Our analysis is limited due to the retrospective nature of the study and through potential confounding variables, such as menopausal status and nuclear grade. Of future interest would be to assess a larger cohort of TNBC patients to validate our findings and investigate the association of RANK and RANKL expression with bone metastases and the distribution of RANK and RANKL among the six proposed subtypes of TNBC [27]. It is thought that the more aggressive or stem-like nature of TNBC is derived from the immunomodulatory (IM), mesenchymal-like (M), and mesenchymal stem-like (MSL) expression profiles, which include up-regulation of cytokine pathways that are regulated by RANK and/or RANKL activity [27]. For instance, one particular study demonstrated that RANK-RANKL signaling can induce interleukin-6 production in breast cancer cells, which could in turn elevate RANK expression, creating a positive feedback loop [28].

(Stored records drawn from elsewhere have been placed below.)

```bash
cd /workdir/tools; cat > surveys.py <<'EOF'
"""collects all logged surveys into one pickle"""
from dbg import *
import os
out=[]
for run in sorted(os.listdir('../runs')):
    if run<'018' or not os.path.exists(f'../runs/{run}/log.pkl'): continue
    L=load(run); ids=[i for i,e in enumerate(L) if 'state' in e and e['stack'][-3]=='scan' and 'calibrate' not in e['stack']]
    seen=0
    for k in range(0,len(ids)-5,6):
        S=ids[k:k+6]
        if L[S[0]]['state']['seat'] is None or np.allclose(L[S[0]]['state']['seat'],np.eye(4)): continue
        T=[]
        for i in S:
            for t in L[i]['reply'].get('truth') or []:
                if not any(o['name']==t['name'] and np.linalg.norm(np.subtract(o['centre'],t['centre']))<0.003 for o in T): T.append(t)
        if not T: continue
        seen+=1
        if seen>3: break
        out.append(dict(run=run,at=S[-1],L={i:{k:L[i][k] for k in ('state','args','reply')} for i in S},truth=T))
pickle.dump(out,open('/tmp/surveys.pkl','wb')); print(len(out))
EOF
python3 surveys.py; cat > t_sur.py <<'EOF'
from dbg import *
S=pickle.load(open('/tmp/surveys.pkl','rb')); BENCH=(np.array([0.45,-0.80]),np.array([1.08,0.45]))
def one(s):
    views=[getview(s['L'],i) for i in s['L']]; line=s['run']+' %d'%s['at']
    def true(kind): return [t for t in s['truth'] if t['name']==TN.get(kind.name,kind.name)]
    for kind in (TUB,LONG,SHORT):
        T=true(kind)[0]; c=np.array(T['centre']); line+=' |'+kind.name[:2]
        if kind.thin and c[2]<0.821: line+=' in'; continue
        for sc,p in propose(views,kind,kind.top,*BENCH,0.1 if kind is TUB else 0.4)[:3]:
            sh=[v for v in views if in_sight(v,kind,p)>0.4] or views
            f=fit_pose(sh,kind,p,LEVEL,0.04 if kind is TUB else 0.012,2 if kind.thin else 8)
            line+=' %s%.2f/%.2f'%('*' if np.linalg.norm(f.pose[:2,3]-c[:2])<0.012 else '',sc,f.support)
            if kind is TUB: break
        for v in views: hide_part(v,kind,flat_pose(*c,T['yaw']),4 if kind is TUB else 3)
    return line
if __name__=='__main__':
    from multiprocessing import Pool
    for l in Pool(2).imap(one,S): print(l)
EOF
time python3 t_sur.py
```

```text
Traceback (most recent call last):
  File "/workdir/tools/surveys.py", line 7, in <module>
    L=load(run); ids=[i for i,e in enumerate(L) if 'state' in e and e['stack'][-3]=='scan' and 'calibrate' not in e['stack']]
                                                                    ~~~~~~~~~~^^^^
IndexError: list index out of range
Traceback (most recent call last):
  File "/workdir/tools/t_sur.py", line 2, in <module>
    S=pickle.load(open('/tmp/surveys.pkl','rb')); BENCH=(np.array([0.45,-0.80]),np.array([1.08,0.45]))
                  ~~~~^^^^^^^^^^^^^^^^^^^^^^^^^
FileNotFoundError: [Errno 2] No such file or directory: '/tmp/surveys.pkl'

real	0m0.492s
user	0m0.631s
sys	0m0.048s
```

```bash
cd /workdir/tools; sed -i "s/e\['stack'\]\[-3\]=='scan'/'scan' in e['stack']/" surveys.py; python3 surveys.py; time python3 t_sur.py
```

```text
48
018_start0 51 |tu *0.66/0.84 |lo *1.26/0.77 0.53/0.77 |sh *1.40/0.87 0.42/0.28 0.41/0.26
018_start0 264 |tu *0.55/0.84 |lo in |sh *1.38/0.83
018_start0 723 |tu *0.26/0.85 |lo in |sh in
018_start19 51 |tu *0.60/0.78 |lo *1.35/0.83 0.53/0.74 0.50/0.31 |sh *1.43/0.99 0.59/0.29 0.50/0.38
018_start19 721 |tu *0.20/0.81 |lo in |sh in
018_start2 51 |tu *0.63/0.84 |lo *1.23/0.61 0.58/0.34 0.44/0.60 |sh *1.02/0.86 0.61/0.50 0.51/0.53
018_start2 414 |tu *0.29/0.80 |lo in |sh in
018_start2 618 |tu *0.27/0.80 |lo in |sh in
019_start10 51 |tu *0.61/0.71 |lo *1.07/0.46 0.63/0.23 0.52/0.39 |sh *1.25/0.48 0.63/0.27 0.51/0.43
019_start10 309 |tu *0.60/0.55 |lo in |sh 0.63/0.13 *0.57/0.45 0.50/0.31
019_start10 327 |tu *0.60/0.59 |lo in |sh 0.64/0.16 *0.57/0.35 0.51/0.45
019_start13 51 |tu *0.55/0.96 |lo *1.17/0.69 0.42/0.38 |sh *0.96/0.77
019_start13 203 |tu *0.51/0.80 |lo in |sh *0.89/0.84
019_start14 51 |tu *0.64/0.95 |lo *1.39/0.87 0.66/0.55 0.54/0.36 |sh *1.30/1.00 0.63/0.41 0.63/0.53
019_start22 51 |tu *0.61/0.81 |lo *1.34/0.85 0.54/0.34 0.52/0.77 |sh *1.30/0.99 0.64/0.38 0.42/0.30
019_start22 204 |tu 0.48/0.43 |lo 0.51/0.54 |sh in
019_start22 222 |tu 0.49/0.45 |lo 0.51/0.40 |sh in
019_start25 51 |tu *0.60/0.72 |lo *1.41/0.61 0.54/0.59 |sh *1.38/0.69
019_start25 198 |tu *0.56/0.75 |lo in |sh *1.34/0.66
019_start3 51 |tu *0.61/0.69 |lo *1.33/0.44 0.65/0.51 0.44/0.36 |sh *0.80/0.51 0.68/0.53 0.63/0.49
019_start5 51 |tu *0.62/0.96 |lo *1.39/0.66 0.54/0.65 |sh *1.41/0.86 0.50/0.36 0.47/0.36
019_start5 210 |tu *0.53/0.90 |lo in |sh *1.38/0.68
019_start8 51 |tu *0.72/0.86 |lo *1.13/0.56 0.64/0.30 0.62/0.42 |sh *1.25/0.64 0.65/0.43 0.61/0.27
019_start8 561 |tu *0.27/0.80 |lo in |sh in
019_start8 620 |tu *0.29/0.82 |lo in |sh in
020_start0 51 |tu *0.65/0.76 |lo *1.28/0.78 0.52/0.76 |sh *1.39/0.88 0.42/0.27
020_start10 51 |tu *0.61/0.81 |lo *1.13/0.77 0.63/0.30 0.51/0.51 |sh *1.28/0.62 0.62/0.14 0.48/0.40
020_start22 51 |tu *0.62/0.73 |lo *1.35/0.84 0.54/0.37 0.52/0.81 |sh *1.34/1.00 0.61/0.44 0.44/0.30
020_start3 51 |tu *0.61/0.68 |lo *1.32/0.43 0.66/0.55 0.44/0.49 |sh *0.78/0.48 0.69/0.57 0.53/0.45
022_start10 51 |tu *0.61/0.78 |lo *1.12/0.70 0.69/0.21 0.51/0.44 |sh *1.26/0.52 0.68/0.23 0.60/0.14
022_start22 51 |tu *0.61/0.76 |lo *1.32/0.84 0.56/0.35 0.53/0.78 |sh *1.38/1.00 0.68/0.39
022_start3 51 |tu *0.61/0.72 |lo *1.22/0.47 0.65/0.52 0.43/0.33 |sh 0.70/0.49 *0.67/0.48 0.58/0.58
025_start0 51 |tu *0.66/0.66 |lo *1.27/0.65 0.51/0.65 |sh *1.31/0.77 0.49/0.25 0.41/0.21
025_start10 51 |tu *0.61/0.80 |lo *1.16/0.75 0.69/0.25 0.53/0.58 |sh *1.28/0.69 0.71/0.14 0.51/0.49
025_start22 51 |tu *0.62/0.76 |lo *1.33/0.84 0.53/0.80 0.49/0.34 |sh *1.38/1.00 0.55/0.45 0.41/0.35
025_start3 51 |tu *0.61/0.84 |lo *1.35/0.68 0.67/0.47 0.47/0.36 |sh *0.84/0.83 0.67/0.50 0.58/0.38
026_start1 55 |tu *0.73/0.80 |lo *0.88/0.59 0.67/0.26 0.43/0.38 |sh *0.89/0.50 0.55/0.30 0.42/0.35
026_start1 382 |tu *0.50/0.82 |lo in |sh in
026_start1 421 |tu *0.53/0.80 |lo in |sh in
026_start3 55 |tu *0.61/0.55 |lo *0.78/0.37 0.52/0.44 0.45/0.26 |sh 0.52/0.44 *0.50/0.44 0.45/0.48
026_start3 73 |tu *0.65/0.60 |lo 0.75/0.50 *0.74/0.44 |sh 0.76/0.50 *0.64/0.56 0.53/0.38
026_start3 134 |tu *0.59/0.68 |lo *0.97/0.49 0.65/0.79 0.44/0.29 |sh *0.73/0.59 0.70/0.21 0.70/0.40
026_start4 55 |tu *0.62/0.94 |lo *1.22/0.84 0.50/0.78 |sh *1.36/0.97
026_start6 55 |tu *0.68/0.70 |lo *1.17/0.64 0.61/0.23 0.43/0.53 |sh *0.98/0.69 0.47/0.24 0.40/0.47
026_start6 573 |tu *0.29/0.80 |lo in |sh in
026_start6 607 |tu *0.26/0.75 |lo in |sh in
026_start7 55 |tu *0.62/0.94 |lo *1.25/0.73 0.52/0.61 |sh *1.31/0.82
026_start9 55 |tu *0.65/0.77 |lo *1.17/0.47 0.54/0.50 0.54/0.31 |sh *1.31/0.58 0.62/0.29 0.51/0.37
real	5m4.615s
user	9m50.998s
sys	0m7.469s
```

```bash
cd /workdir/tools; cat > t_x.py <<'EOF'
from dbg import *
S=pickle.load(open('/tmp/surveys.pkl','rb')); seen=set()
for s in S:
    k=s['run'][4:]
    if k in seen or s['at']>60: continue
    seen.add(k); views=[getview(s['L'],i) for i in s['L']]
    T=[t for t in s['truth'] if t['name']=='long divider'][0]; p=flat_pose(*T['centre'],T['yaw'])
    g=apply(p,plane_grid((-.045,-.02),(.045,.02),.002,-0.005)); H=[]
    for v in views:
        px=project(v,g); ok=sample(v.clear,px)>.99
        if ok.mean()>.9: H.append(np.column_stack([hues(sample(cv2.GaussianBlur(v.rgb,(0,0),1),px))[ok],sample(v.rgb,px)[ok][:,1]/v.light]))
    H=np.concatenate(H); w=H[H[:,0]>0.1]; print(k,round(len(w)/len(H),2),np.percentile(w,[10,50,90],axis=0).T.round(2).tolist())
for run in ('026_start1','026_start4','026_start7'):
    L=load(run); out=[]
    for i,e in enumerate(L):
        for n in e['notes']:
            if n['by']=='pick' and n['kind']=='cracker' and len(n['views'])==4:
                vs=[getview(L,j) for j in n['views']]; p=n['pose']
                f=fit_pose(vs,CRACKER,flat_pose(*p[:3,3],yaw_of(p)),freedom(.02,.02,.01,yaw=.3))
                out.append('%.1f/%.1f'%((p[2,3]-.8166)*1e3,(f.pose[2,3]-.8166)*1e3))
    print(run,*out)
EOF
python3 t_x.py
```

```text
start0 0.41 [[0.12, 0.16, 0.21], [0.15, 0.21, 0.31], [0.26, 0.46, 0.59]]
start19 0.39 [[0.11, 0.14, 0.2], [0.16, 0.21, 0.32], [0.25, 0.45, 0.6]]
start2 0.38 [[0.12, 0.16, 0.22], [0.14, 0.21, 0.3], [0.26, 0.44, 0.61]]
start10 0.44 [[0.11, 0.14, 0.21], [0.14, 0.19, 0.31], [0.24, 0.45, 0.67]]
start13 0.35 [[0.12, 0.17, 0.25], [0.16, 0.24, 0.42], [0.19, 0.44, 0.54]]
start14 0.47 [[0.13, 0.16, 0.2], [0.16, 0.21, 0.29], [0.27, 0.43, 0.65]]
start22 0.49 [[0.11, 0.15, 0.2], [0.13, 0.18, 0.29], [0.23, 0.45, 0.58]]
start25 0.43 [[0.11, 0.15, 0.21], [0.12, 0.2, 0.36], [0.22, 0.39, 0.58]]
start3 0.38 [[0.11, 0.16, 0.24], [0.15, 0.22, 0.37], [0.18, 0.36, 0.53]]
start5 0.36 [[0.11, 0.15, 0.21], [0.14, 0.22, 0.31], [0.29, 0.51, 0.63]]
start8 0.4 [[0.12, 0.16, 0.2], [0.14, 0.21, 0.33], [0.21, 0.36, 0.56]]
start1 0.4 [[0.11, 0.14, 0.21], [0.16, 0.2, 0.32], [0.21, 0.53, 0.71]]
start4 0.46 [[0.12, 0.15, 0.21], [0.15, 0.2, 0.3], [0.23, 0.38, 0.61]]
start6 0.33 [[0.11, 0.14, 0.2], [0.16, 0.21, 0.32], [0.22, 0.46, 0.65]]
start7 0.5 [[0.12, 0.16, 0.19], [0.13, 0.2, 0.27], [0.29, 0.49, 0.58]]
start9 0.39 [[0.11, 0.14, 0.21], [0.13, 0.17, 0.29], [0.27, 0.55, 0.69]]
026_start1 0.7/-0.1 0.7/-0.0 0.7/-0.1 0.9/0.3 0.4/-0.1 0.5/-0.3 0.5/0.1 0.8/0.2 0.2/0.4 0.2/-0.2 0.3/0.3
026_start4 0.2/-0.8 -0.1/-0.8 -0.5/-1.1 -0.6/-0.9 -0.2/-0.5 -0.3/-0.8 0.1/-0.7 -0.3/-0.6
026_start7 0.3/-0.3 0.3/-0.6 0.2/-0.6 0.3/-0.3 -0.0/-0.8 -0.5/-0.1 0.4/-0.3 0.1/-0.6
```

Our study highlights the heterogeneity of RANK and RANKL expression in primary tumors from TNBC patients. Of importance, those tumors that were ‘double-positive’ occurred in a specific fraction (~20%) of TNBC patients that had poor RFS and OS. This is an extremely important clinical finding as it has major implications for the translation of RANK/RANKL as a marker and potential therapeutic target in TNBC. With the development of a Food and Drug Administration-approved, fully humanized monoclonal antibody which specifically targets RANKL (denosumab), there is increased clinical interest in characterizing the RANK-RANKL pathway in breast cancer. Future translational drug studies should consider stratifying patients based on RANK and RANKL expression as a marker for patients that may have enhanced clinical benefit.

Conclusion

This is the first study to link dual expression of RANK and RANKL with poor clinical outcomes in TNBC. The findings from this retrospective study underscore the importance of performing a more comprehensive investigation to assess serum levels of RANK, RANKL, osteoprotegerin, and activated downstream signaling molecules in patients with TNBC and their prognosis. Denosumab (Xgeva, Amgen), a humanized monoclonal antibody that inhibits RANKL, has Food and Drug Administration approval for the treatment of osteoporosis and the prevention of skeletal-related events in patients with solid tumors with bone metastases. Multiple clinical trials have been initiated to assess its anti-resorptive effects to control or prevent bone metastatic disease (NCT02366130, NCT02051218, and NCT01920568). We are conducting a phase II, prospective clinical study involving the detection of RANK and RANKL expression along with other invasive markers in circulating tumor cells from patients with advanced breast cancer treated with denosumab (NCT01952054). The clinical impact of denosumab in the prospective clinical study may offer novel insights into how we can reduce mortality associated with TNBC.